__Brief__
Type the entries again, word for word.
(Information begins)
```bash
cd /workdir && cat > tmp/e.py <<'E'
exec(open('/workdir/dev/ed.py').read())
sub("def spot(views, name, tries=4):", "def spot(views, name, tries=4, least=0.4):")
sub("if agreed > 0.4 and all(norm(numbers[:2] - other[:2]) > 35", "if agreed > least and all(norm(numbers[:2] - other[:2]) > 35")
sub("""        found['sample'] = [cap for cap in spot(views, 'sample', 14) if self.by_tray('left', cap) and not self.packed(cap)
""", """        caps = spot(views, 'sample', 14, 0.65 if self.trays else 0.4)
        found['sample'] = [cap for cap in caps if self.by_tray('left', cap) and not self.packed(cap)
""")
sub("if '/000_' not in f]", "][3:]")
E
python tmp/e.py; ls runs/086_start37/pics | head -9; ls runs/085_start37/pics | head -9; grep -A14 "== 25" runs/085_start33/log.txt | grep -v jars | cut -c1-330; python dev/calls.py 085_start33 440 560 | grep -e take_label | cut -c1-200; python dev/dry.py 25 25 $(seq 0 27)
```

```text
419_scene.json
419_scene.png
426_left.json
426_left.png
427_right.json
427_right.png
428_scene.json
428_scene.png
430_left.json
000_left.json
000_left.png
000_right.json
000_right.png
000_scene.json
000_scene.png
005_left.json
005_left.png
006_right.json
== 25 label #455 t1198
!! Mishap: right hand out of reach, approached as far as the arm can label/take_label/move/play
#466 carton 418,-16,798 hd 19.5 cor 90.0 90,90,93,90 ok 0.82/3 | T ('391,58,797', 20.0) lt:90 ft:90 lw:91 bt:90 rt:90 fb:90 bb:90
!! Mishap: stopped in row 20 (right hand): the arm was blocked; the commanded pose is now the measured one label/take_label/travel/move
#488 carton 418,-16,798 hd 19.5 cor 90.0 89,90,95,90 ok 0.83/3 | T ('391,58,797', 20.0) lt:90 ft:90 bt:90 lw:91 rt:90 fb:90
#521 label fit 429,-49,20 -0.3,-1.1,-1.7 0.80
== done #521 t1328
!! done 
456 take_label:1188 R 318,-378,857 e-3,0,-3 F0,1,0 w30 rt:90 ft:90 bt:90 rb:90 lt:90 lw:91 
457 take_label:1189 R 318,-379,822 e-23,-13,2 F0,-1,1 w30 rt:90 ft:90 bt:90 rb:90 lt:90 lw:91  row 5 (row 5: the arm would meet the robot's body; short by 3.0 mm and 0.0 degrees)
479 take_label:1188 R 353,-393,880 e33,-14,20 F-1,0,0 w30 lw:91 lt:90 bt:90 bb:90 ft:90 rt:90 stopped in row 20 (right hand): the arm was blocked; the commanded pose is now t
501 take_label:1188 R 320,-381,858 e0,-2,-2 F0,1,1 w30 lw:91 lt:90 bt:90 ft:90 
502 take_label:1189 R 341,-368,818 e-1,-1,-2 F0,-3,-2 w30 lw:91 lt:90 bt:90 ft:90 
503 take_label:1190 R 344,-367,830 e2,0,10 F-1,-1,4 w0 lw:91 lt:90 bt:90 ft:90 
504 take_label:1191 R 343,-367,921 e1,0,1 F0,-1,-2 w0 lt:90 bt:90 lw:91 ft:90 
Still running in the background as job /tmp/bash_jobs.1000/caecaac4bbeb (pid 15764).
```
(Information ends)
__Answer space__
```bash
cd /workdir && cat > tmp/e.py <<'E'
exec(open('/workdir/dev/ed.py').read())
sub("def spot(views, name, tries=4):", "def spot(views, name, tries=4, least=0.4):")
sub("if agreed > 0.4 and all(norm(numbers[:2] - other[:2]) > 35", "if agreed > least and all(norm(numbers[:2] - other[:2]) > 35")
sub("""        found['sample'] = [cap for cap in spot(views, 'sample', 14) if self.by_tray('left', cap) and not self.packed(cap)
""", """        caps = spot(views, 'sample', 14, 0.65 if self.trays else 0.4)
        found['sample'] = [cap for cap in caps if self.by_tray('left', cap) and not self.packed(cap)
""")
sub("if '/000_' not in f]", "][3:]")
E
python tmp/e.py; ls runs/086_start37/pics | head -9; ls runs/085_start37/pics | head -9; grep -A14 "== 25" runs/085_start33/log.txt | grep -v jars | cut -c1-330; python dev/calls.py 085_start33 440 560 | grep -e take_label | cut -c1-200; python dev/dry.py 25 25 $(seq 0 27)
```

```text
419_scene.json
419_scene.png
426_left.json
426_left.png
427_right.json
427_right.png
428_scene.json
428_scene.png
430_left.json
000_left.json
000_left.png
000_right.json
000_right.png
000_scene.json
000_scene.png
005_left.json
005_left.png
006_right.json
== 25 label #455 t1198
!! Mishap: right hand out of reach, approached as far as the arm can label/take_label/move/play
#466 carton 418,-16,798 hd 19.5 cor 90.0 90,90,93,90 ok 0.82/3 | T ('391,58,797', 20.0) lt:90 ft:90 lw:91 bt:90 rt:90 fb:90 bb:90
!! Mishap: stopped in row 20 (right hand): the arm was blocked; the commanded pose is now the measured one label/take_label/travel/move
#488 carton 418,-16,798 hd 19.5 cor 90.0 89,90,95,90 ok 0.83/3 | T ('391,58,797', 20.0) lt:90 ft:90 bt:90 lw:91 rt:90 fb:90
#521 label fit 429,-49,20 -0.3,-1.1,-1.7 0.80
== done #521 t1328
!! done 
456 take_label:1188 R 318,-378,857 e-3,0,-3 F0,1,0 w30 rt:90 ft:90 bt:90 rb:90 lt:90 lw:91 
457 take_label:1189 R 318,-379,822 e-23,-13,2 F0,-1,1 w30 rt:90 ft:90 bt:90 rb:90 lt:90 lw:91  row 5 (row 5: the arm would meet the robot's body; short by 3.0 mm and 0.0 degrees)
479 take_label:1188 R 353,-393,880 e33,-14,20 F-1,0,0 w30 lw:91 lt:90 bt:90 bb:90 ft:90 rt:90 stopped in row 20 (right hand): the arm was blocked; the commanded pose is now t
501 take_label:1188 R 320,-381,858 e0,-2,-2 F0,1,1 w30 lw:91 lt:90 bt:90 ft:90 
502 take_label:1189 R 341,-368,818 e-1,-1,-2 F0,-3,-2 w30 lw:91 lt:90 bt:90 ft:90 
503 take_label:1190 R 344,-367,830 e2,0,10 F-1,-1,4 w0 lw:91 lt:90 bt:90 ft:90 
504 take_label:1191 R 343,-367,921 e1,0,1 F0,-1,-2 w0 lt:90 bt:90 lw:91 ft:90 
Still running in the background as job /tmp/bash_jobs.1000/caecaac4bbeb (pid 15764).
```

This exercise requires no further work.